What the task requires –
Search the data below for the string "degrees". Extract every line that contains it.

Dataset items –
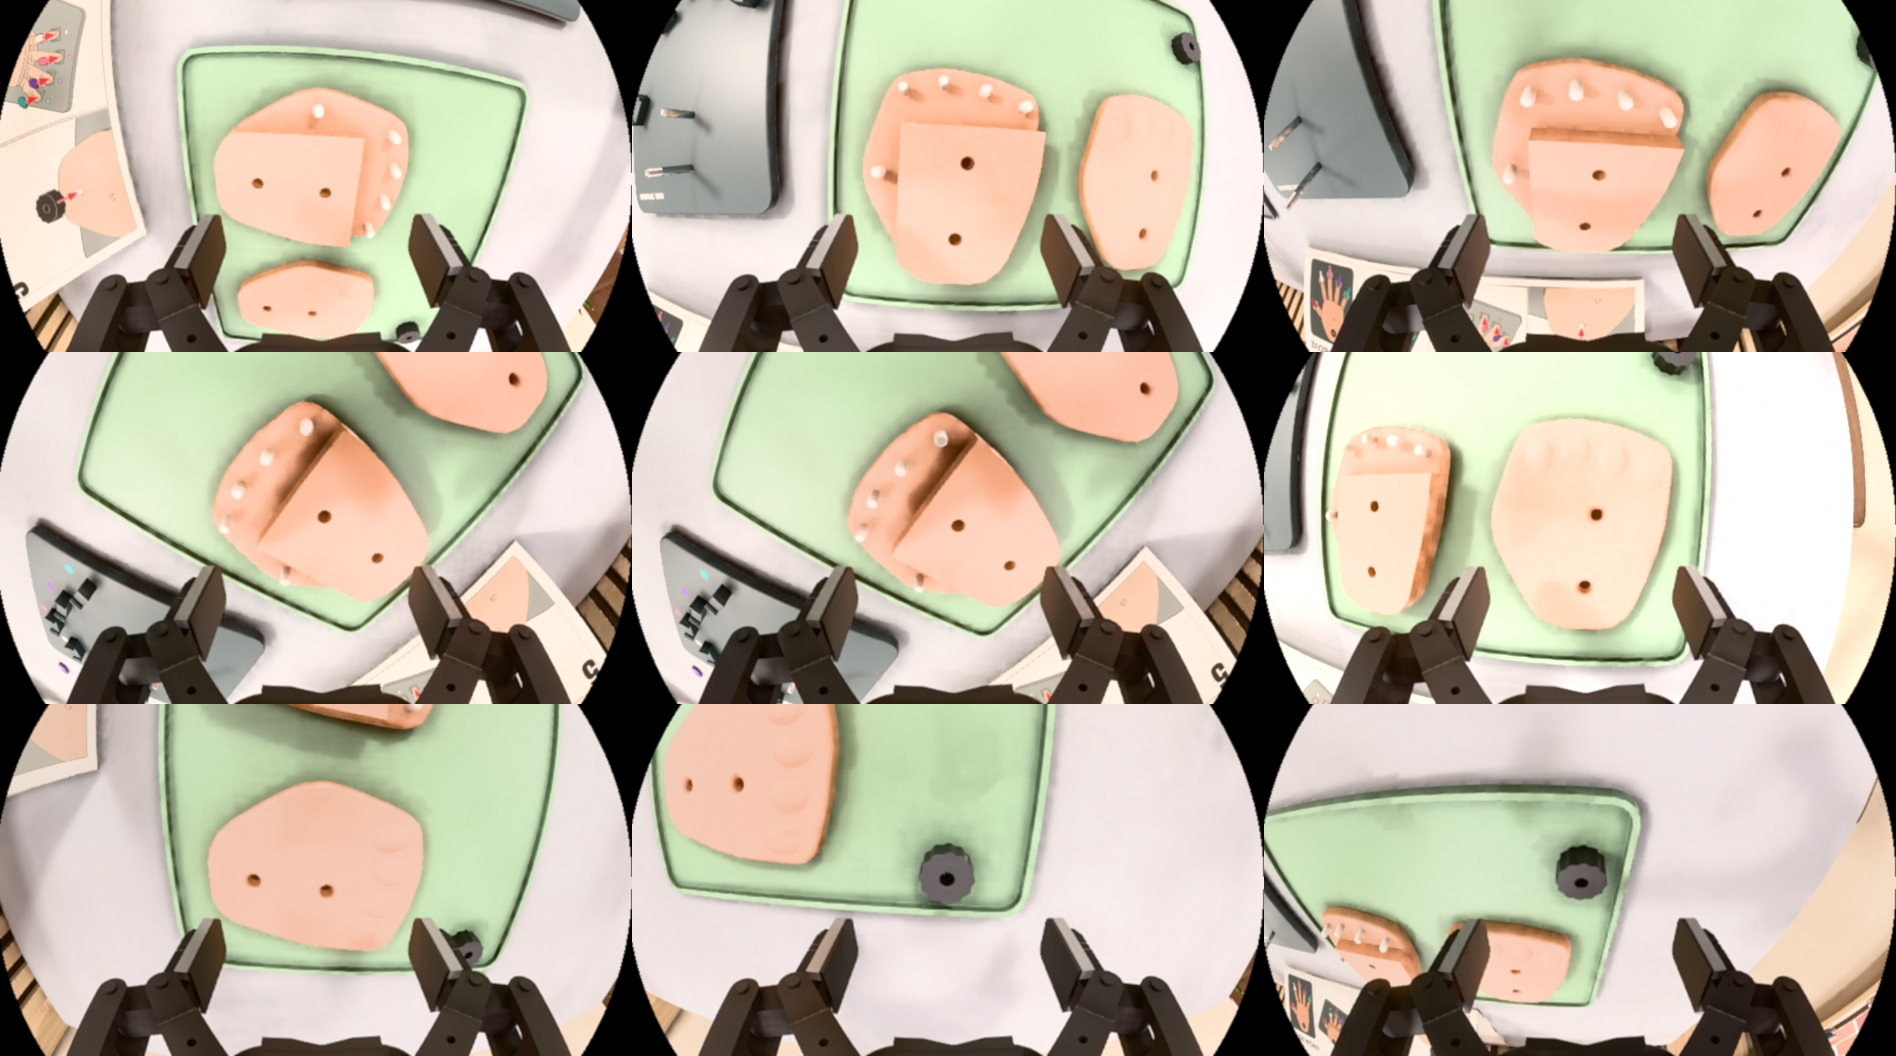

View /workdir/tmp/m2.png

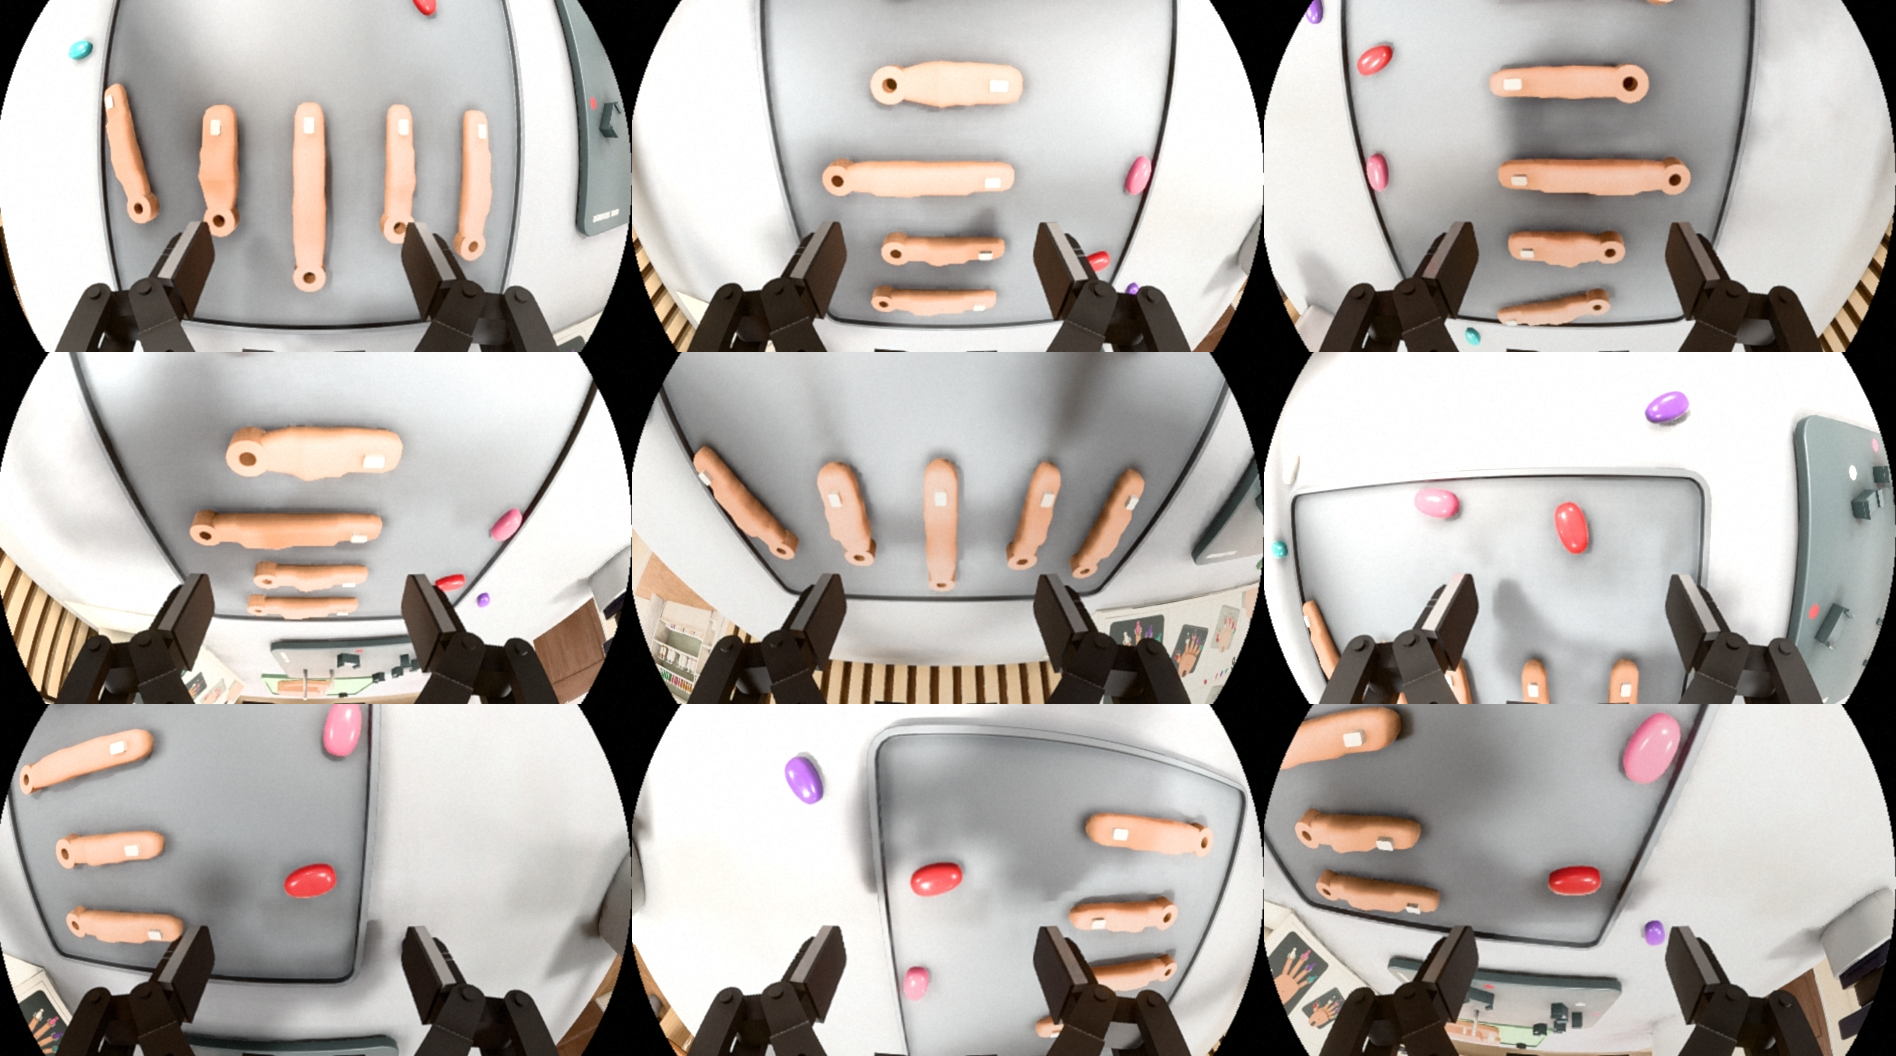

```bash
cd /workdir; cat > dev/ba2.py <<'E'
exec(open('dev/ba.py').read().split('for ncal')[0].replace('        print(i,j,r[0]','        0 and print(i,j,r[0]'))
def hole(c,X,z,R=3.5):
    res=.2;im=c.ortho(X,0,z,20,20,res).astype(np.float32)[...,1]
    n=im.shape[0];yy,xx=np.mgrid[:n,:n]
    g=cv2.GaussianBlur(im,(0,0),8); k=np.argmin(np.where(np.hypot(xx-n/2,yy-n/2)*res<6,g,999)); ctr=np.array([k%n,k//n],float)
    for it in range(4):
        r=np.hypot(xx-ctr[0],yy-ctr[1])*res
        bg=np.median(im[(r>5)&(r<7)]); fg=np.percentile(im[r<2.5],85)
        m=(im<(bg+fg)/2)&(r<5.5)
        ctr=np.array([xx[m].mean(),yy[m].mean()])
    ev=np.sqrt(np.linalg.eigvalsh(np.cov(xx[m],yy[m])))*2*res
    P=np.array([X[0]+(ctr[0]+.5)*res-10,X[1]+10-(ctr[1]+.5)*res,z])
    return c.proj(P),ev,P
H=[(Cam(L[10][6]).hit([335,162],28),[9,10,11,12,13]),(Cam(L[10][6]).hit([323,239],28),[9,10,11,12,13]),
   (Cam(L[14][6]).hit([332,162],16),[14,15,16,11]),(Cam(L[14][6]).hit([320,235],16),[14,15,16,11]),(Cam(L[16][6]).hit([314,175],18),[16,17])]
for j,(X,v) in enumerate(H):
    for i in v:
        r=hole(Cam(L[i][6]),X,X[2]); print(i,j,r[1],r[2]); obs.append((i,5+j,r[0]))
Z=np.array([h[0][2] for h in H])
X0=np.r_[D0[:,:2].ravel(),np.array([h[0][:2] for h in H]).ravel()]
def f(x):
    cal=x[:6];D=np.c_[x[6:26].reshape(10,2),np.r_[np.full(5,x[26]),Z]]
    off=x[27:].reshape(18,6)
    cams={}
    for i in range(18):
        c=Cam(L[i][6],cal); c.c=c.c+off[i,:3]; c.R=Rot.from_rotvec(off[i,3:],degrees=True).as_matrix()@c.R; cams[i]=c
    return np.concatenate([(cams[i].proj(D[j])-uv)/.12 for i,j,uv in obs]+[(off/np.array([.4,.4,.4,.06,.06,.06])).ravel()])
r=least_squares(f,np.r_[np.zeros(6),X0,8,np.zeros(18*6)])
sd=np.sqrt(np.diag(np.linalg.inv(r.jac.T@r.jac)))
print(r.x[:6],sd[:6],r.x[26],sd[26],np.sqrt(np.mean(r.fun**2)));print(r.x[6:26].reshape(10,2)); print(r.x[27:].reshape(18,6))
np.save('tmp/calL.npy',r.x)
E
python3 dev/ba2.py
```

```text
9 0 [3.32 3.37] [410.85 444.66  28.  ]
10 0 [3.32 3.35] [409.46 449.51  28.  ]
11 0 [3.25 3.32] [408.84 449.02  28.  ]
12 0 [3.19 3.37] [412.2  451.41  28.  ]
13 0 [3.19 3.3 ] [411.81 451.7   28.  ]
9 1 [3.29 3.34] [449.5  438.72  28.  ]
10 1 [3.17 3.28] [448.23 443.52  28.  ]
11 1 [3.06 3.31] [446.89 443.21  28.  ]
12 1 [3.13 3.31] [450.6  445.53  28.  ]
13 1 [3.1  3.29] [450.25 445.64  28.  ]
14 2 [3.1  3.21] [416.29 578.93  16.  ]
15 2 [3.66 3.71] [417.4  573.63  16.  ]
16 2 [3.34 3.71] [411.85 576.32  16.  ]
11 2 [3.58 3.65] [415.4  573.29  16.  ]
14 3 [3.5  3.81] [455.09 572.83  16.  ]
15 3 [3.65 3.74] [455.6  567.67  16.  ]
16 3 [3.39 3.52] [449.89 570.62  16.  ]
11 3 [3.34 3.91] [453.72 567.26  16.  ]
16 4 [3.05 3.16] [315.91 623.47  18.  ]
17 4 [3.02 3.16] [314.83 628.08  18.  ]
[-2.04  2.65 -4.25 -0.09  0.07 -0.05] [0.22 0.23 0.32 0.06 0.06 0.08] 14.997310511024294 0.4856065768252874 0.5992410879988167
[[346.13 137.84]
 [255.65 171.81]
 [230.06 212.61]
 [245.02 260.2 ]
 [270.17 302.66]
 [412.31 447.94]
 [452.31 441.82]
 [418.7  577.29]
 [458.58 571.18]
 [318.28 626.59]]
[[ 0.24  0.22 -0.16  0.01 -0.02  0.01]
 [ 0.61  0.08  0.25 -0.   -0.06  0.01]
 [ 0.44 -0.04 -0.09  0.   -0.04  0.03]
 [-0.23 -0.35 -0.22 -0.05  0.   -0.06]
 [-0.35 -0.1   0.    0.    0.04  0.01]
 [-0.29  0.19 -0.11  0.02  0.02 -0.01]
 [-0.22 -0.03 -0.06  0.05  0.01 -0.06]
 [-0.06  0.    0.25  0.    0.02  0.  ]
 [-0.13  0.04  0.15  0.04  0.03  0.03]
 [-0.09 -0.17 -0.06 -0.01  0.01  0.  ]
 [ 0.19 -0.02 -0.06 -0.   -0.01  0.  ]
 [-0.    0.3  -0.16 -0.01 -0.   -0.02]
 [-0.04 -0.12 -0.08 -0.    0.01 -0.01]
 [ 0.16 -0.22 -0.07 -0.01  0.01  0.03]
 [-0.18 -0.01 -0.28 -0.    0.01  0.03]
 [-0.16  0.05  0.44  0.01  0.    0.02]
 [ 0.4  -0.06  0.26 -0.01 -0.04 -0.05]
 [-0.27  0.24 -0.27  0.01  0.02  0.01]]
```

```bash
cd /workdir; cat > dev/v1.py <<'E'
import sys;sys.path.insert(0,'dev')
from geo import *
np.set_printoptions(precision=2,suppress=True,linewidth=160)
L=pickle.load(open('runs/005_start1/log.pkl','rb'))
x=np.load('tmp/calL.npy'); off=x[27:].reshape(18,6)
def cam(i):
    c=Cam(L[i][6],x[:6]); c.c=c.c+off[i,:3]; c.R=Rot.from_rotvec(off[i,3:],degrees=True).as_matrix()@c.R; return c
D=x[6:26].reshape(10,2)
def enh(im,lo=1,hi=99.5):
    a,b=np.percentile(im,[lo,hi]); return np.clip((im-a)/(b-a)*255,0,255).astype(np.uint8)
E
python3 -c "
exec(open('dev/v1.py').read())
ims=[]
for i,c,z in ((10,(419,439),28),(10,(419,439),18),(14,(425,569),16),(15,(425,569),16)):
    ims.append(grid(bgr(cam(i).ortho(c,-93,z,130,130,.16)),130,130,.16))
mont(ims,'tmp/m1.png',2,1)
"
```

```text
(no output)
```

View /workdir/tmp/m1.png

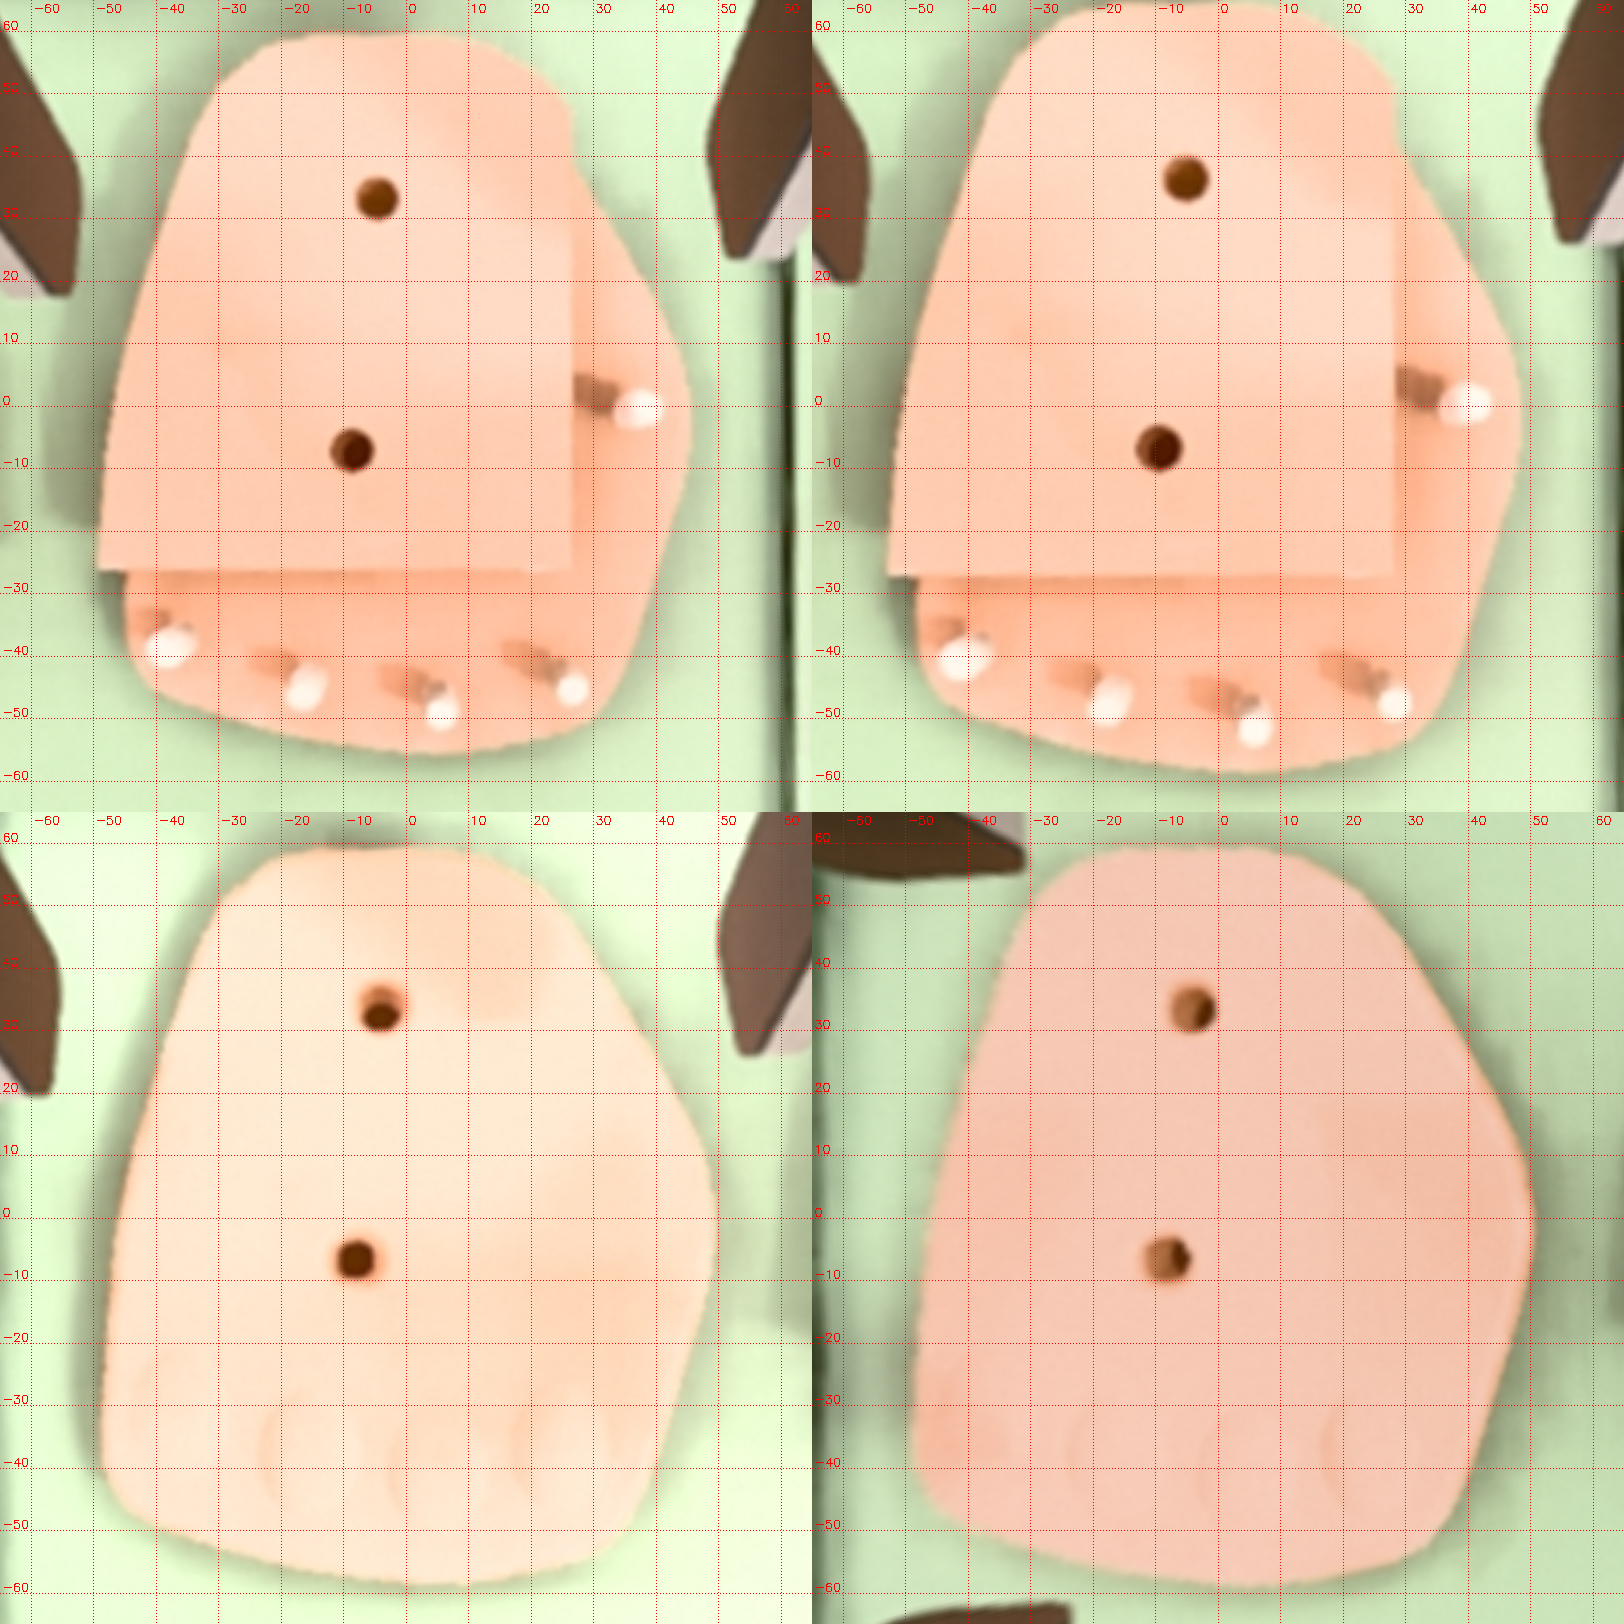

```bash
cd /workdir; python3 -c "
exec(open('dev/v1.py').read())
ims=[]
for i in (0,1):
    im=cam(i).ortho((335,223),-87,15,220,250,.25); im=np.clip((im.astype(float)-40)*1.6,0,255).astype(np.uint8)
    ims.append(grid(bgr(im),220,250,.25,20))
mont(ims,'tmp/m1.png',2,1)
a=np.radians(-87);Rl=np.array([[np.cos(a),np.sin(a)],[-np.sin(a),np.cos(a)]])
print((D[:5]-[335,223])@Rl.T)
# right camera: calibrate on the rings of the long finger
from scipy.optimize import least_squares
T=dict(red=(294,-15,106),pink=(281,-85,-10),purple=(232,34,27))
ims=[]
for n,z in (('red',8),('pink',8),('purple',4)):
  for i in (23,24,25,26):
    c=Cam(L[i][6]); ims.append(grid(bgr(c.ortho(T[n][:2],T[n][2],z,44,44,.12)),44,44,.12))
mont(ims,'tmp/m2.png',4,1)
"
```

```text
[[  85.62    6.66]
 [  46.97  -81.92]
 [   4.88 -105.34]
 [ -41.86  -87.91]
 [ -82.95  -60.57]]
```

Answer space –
        c=Cam(L[i][6],cal); c.c=c.c+off[i,:3]; c.R=Rot.from_rotvec(off[i,3:],degrees=True).as_matrix()@c.R; cams[i]=c
    c=Cam(L[i][6],x[:6]); c.c=c.c+off[i,:3]; c.R=Rot.from_rotvec(off[i,3:],degrees=True).as_matrix()@c.R; return c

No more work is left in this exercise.